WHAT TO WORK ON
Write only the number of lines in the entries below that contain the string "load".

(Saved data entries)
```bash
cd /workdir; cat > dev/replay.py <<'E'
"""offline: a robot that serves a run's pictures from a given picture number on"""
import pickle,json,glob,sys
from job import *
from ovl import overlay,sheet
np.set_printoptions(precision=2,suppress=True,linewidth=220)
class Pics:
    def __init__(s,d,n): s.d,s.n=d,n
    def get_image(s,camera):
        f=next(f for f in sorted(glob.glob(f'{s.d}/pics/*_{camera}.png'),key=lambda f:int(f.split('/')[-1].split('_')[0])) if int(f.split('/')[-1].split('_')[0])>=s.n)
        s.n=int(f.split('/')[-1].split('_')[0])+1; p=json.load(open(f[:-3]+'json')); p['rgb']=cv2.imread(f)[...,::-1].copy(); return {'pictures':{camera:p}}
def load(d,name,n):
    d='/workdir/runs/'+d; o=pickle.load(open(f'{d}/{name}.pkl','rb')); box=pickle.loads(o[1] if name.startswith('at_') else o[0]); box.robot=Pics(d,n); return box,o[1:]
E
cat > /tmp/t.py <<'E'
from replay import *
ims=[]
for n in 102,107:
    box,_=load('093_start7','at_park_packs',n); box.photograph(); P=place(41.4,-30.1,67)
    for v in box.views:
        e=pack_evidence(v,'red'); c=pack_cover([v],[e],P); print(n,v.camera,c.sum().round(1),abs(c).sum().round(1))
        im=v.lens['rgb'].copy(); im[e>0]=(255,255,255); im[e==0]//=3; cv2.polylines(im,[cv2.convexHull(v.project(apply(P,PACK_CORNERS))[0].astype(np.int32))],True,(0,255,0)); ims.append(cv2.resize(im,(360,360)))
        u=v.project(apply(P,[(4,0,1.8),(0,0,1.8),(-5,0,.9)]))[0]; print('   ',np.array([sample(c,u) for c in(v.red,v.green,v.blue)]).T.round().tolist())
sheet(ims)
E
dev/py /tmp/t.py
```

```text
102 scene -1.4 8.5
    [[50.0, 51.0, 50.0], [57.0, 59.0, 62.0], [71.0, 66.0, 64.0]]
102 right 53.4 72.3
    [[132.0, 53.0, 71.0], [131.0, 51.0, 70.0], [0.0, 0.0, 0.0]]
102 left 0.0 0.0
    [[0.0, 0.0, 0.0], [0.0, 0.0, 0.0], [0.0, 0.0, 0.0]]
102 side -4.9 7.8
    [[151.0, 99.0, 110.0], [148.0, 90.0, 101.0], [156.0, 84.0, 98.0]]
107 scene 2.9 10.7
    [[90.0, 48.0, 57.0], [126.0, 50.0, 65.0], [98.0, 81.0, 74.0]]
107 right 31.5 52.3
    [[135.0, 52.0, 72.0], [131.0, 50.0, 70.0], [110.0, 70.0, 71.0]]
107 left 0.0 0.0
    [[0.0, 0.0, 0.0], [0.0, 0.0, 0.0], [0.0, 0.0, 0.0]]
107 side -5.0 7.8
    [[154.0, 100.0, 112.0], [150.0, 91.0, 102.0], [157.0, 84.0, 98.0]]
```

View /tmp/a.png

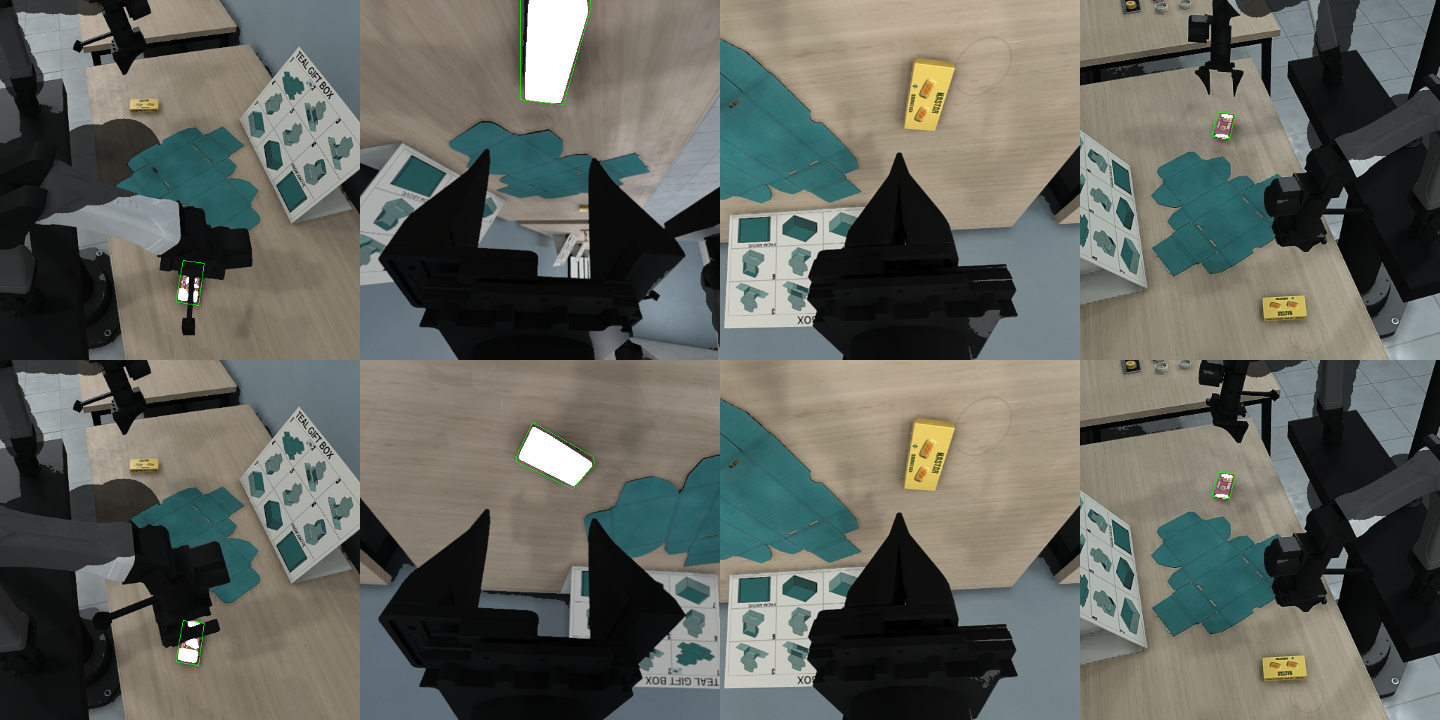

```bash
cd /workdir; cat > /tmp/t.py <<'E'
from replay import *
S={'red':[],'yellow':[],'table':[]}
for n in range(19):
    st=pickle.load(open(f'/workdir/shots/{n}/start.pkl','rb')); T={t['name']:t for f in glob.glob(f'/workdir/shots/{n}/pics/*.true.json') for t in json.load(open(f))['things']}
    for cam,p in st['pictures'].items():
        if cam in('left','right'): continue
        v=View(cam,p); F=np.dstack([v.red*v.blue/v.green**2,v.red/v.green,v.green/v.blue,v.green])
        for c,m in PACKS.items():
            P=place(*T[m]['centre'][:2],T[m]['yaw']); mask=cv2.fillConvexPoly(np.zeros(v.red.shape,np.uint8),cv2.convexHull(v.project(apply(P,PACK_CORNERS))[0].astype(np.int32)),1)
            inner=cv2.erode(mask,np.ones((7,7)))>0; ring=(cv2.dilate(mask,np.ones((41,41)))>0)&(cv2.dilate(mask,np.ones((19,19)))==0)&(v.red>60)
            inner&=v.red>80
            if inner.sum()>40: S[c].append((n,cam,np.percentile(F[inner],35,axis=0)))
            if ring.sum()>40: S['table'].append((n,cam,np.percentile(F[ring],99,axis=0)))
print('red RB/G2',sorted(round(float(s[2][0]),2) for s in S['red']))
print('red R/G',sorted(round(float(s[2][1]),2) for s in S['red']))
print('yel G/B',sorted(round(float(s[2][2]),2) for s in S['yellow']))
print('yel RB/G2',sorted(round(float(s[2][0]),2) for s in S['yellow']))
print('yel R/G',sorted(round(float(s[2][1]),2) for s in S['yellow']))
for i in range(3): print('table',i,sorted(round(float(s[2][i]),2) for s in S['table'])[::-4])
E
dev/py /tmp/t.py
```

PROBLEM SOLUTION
5